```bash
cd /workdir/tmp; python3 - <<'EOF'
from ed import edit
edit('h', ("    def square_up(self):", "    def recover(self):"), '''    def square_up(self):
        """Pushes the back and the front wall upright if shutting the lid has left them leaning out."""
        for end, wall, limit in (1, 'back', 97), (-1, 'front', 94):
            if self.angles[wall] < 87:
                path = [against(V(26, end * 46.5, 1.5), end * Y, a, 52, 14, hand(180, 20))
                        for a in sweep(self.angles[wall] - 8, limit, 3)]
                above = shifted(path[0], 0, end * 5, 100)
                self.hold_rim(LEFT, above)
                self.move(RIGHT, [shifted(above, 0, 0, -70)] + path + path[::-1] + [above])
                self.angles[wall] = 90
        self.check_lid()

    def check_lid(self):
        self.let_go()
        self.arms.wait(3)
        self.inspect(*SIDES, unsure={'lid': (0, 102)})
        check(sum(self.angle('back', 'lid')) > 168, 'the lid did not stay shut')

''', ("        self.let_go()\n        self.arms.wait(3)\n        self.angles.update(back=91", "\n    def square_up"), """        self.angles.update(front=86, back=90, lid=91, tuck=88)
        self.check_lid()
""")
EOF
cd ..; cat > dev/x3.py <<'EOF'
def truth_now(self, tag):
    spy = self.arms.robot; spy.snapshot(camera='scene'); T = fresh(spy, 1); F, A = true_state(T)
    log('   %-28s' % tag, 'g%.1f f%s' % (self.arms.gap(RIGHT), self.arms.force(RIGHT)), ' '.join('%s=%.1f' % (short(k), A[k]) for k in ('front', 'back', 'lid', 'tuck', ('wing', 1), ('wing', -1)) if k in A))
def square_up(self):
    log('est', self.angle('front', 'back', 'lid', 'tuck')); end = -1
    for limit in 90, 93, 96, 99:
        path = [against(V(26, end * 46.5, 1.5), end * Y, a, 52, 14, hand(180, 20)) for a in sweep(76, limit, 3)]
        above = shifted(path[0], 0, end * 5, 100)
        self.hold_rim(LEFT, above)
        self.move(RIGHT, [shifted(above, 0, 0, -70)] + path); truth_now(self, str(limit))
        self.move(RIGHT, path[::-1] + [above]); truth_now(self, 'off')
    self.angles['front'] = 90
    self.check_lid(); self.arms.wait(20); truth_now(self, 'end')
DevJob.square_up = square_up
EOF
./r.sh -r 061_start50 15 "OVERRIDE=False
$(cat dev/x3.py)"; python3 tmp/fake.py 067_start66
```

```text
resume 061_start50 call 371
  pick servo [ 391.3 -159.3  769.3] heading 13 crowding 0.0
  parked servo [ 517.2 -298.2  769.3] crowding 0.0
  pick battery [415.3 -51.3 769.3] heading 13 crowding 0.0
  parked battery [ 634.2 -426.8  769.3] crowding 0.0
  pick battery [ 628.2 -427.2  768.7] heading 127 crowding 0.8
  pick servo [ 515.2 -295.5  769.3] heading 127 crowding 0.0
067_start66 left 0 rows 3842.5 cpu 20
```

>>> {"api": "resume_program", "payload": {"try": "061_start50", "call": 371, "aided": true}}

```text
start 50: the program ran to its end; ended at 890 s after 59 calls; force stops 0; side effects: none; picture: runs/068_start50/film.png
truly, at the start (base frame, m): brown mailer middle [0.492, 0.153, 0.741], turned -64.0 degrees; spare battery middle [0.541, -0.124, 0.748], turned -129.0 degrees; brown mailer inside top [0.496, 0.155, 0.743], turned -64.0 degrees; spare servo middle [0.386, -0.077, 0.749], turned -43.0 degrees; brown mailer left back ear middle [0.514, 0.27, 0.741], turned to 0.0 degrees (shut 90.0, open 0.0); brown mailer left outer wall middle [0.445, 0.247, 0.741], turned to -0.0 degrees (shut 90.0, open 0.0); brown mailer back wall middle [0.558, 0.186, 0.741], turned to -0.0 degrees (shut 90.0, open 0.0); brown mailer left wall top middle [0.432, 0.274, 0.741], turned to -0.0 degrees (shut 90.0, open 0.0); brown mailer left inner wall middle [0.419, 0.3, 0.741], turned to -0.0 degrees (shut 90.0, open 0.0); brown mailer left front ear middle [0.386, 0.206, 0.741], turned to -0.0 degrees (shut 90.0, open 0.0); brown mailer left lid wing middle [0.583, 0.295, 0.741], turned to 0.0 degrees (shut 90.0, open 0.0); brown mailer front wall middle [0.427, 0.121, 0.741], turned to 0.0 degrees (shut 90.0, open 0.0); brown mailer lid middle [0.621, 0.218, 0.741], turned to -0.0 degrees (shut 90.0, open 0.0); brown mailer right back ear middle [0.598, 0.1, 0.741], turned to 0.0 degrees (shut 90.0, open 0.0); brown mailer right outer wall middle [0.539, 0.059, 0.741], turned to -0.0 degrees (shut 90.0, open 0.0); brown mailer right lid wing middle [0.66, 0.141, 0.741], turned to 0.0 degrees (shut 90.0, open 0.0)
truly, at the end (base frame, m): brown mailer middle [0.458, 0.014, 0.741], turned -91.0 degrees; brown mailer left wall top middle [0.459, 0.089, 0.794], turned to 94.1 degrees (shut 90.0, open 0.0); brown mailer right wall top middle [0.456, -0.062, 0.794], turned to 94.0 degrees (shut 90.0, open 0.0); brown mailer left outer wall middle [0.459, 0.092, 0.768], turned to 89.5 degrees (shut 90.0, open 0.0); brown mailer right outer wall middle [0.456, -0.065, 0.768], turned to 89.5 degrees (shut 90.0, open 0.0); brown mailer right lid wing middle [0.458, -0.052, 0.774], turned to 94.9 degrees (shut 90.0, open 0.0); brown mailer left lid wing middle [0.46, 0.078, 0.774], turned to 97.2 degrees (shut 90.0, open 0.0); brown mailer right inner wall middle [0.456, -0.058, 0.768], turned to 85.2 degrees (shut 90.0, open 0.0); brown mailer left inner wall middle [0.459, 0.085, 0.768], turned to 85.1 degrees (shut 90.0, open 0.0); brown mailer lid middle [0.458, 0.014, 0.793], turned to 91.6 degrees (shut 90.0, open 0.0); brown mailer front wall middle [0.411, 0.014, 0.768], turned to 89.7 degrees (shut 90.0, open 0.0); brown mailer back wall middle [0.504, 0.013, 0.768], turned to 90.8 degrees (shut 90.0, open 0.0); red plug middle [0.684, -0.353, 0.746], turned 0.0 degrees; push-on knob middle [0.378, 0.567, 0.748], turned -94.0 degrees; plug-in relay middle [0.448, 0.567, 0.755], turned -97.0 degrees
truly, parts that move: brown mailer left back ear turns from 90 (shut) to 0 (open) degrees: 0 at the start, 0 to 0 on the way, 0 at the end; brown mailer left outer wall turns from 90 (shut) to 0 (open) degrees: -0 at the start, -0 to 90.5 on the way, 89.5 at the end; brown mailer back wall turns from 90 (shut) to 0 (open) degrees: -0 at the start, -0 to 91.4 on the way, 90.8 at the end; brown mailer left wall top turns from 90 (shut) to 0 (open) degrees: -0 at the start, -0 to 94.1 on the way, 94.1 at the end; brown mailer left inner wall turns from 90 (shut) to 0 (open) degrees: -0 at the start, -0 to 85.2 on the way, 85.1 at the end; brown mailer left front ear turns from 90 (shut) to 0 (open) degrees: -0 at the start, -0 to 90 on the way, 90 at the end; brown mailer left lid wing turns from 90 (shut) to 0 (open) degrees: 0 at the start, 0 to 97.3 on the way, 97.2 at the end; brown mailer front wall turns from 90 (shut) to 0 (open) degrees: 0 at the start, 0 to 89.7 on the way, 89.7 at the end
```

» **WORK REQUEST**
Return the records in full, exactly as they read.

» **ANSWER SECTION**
```bash
cd /workdir/tmp; python3 - <<'EOF'
from ed import edit
edit('h', ("    def square_up(self):", "    def recover(self):"), '''    def square_up(self):
        """Pushes the back and the front wall upright if shutting the lid has left them leaning out."""
        for end, wall, limit in (1, 'back', 97), (-1, 'front', 94):
            if self.angles[wall] < 87:
                path = [against(V(26, end * 46.5, 1.5), end * Y, a, 52, 14, hand(180, 20))
                        for a in sweep(self.angles[wall] - 8, limit, 3)]
                above = shifted(path[0], 0, end * 5, 100)
                self.hold_rim(LEFT, above)
                self.move(RIGHT, [shifted(above, 0, 0, -70)] + path + path[::-1] + [above])
                self.angles[wall] = 90
        self.check_lid()

    def check_lid(self):
        self.let_go()
        self.arms.wait(3)
        self.inspect(*SIDES, unsure={'lid': (0, 102)})
        check(sum(self.angle('back', 'lid')) > 168, 'the lid did not stay shut')

''', ("        self.let_go()\n        self.arms.wait(3)\n        self.angles.update(back=91", "\n    def square_up"), """        self.angles.update(front=86, back=90, lid=91, tuck=88)
        self.check_lid()
""")
EOF
cd ..; cat > dev/x3.py <<'EOF'
def truth_now(self, tag):
    spy = self.arms.robot; spy.snapshot(camera='scene'); T = fresh(spy, 1); F, A = true_state(T)
    log('   %-28s' % tag, 'g%.1f f%s' % (self.arms.gap(RIGHT), self.arms.force(RIGHT)), ' '.join('%s=%.1f' % (short(k), A[k]) for k in ('front', 'back', 'lid', 'tuck', ('wing', 1), ('wing', -1)) if k in A))
def square_up(self):
    log('est', self.angle('front', 'back', 'lid', 'tuck')); end = -1
    for limit in 90, 93, 96, 99:
        path = [against(V(26, end * 46.5, 1.5), end * Y, a, 52, 14, hand(180, 20)) for a in sweep(76, limit, 3)]
        above = shifted(path[0], 0, end * 5, 100)
        self.hold_rim(LEFT, above)
        self.move(RIGHT, [shifted(above, 0, 0, -70)] + path); truth_now(self, str(limit))
        self.move(RIGHT, path[::-1] + [above]); truth_now(self, 'off')
    self.angles['front'] = 90
    self.check_lid(); self.arms.wait(20); truth_now(self, 'end')
DevJob.square_up = square_up
EOF
./r.sh -r 061_start50 15 "OVERRIDE=False
$(cat dev/x3.py)"; python3 tmp/fake.py 067_start66
```

```text
resume 061_start50 call 371
  pick servo [ 391.3 -159.3  769.3] heading 13 crowding 0.0
  parked servo [ 517.2 -298.2  769.3] crowding 0.0
  pick battery [415.3 -51.3 769.3] heading 13 crowding 0.0
  parked battery [ 634.2 -426.8  769.3] crowding 0.0
  pick battery [ 628.2 -427.2  768.7] heading 127 crowding 0.8
  pick servo [ 515.2 -295.5  769.3] heading 127 crowding 0.0
067_start66 left 0 rows 3842.5 cpu 20
```

>>> {"api": "resume_program", "payload": {"try": "061_start50", "call": 371, "aided": true}}

```text
start 50: the program ran to its end; ended at 890 s after 59 calls; force stops 0; side effects: none; picture: runs/068_start50/film.png
truly, at the start (base frame, m): brown mailer middle [0.492, 0.153, 0.741], turned -64.0 degrees; spare battery middle [0.541, -0.124, 0.748], turned -129.0 degrees; brown mailer inside top [0.496, 0.155, 0.743], turned -64.0 degrees; spare servo middle [0.386, -0.077, 0.749], turned -43.0 degrees; brown mailer left back ear middle [0.514, 0.27, 0.741], turned to 0.0 degrees (shut 90.0, open 0.0); brown mailer left outer wall middle [0.445, 0.247, 0.741], turned to -0.0 degrees (shut 90.0, open 0.0); brown mailer back wall middle [0.558, 0.186, 0.741], turned to -0.0 degrees (shut 90.0, open 0.0); brown mailer left wall top middle [0.432, 0.274, 0.741], turned to -0.0 degrees (shut 90.0, open 0.0); brown mailer left inner wall middle [0.419, 0.3, 0.741], turned to -0.0 degrees (shut 90.0, open 0.0); brown mailer left front ear middle [0.386, 0.206, 0.741], turned to -0.0 degrees (shut 90.0, open 0.0); brown mailer left lid wing middle [0.583, 0.295, 0.741], turned to 0.0 degrees (shut 90.0, open 0.0); brown mailer front wall middle [0.427, 0.121, 0.741], turned to 0.0 degrees (shut 90.0, open 0.0); brown mailer lid middle [0.621, 0.218, 0.741], turned to -0.0 degrees (shut 90.0, open 0.0); brown mailer right back ear middle [0.598, 0.1, 0.741], turned to 0.0 degrees (shut 90.0, open 0.0); brown mailer right outer wall middle [0.539, 0.059, 0.741], turned to -0.0 degrees (shut 90.0, open 0.0); brown mailer right lid wing middle [0.66, 0.141, 0.741], turned to 0.0 degrees (shut 90.0, open 0.0)
truly, at the end (base frame, m): brown mailer middle [0.458, 0.014, 0.741], turned -91.0 degrees; brown mailer left wall top middle [0.459, 0.089, 0.794], turned to 94.1 degrees (shut 90.0, open 0.0); brown mailer right wall top middle [0.456, -0.062, 0.794], turned to 94.0 degrees (shut 90.0, open 0.0); brown mailer left outer wall middle [0.459, 0.092, 0.768], turned to 89.5 degrees (shut 90.0, open 0.0); brown mailer right outer wall middle [0.456, -0.065, 0.768], turned to 89.5 degrees (shut 90.0, open 0.0); brown mailer right lid wing middle [0.458, -0.052, 0.774], turned to 94.9 degrees (shut 90.0, open 0.0); brown mailer left lid wing middle [0.46, 0.078, 0.774], turned to 97.2 degrees (shut 90.0, open 0.0); brown mailer right inner wall middle [0.456, -0.058, 0.768], turned to 85.2 degrees (shut 90.0, open 0.0); brown mailer left inner wall middle [0.459, 0.085, 0.768], turned to 85.1 degrees (shut 90.0, open 0.0); brown mailer lid middle [0.458, 0.014, 0.793], turned to 91.6 degrees (shut 90.0, open 0.0); brown mailer front wall middle [0.411, 0.014, 0.768], turned to 89.7 degrees (shut 90.0, open 0.0); brown mailer back wall middle [0.504, 0.013, 0.768], turned to 90.8 degrees (shut 90.0, open 0.0); red plug middle [0.684, -0.353, 0.746], turned 0.0 degrees; push-on knob middle [0.378, 0.567, 0.748], turned -94.0 degrees; plug-in relay middle [0.448, 0.567, 0.755], turned -97.0 degrees
truly, parts that move: brown mailer left back ear turns from 90 (shut) to 0 (open) degrees: 0 at the start, 0 to 0 on the way, 0 at the end; brown mailer left outer wall turns from 90 (shut) to 0 (open) degrees: -0 at the start, -0 to 90.5 on the way, 89.5 at the end; brown mailer back wall turns from 90 (shut) to 0 (open) degrees: -0 at the start, -0 to 91.4 on the way, 90.8 at the end; brown mailer left wall top turns from 90 (shut) to 0 (open) degrees: -0 at the start, -0 to 94.1 on the way, 94.1 at the end; brown mailer left inner wall turns from 90 (shut) to 0 (open) degrees: -0 at the start, -0 to 85.2 on the way, 85.1 at the end; brown mailer left front ear turns from 90 (shut) to 0 (open) degrees: -0 at the start, -0 to 90 on the way, 90 at the end; brown mailer left lid wing turns from 90 (shut) to 0 (open) degrees: 0 at the start, 0 to 97.3 on the way, 97.2 at the end; brown mailer front wall turns from 90 (shut) to 0 (open) degrees: 0 at the start, 0 to 89.7 on the way, 89.7 at the end
```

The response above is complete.